A heavy silence filled the air around them. They sat there, listening to the strange clanging music which projected from the radio, wondering who would be the one to speak next.

"You know," the first demon began, "I really want to knock the glasses off your face right now."

The other demon stared at him, then said, "By all means do, if it'll make you feel better."

"I should think it would," the demon stated thoughtfully.

"Well, go on-"

A fist slammed into the demon's face, knocking him off of his stool, his cracked glasses askew on the marble floor. "Dear, oh, dear," he mumbled as he reached for them and placed them back on his nose.

"You don't really need them, do you?" the first demon asked as he towered over his companion, grinning maliciously. "They're really more of a fashion accessory, aren't they?"
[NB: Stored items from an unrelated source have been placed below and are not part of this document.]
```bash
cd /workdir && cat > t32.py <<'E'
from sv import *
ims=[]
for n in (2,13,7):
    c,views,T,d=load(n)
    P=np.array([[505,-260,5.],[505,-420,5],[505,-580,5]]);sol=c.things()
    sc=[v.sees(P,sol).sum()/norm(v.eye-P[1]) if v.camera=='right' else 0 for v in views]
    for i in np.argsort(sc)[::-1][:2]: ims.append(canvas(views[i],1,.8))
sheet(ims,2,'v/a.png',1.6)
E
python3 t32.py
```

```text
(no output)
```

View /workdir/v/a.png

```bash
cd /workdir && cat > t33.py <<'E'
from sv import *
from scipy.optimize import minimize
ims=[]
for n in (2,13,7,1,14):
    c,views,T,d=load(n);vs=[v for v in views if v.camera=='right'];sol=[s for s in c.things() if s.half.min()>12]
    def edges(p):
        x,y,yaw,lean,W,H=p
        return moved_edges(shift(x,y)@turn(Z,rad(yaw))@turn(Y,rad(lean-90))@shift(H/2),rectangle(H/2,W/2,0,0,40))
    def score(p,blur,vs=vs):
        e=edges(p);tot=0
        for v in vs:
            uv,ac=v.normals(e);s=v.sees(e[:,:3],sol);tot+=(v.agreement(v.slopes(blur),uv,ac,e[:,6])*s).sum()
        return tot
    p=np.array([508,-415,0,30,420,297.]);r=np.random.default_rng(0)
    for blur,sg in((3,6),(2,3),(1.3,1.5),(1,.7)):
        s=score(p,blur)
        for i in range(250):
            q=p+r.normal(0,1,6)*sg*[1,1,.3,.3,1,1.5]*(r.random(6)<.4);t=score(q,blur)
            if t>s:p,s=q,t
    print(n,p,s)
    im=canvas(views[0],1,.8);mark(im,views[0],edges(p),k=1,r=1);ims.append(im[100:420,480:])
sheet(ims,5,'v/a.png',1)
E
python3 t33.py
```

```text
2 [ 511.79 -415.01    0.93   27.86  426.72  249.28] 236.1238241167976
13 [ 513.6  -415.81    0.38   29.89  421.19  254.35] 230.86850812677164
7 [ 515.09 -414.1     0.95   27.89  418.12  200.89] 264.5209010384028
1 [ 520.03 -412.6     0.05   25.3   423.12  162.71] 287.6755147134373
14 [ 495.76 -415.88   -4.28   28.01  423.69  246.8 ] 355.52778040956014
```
"I suppose you could say that," he said, getting to his feet. "But what's with that hair, Michaelis!"

And with that, he landed a punch square on the demon's face.

"What hair gel do you use to make it so perfect? I'd like to know so I can use it."

The demon spat out the blood in his mouth. Leering, he said,"I can't tell you that. If I did, then you'd look just as good as I."

"Aren't you modest," he said as he helped the demon back up.

"It's one of my greatest virtues."

"Heh. How about another re-fill, eh?"

"I would like that."

He reached into his pocket and took out a few black coins. "The drinks are on me."

Once they had sat down again at their stools and had their drinks ready, the demon, "Sebastian," said to the other,

"But I really must stay away from the pint-sized ones from now on..."


A/N: This was inspired by a Tumblr post and then it just kinda went from there. Sebastian and Claude may both be out of character but we don't know what they're like outside of their butler facade so this is what my imagination came up with. Hope you enjoyed!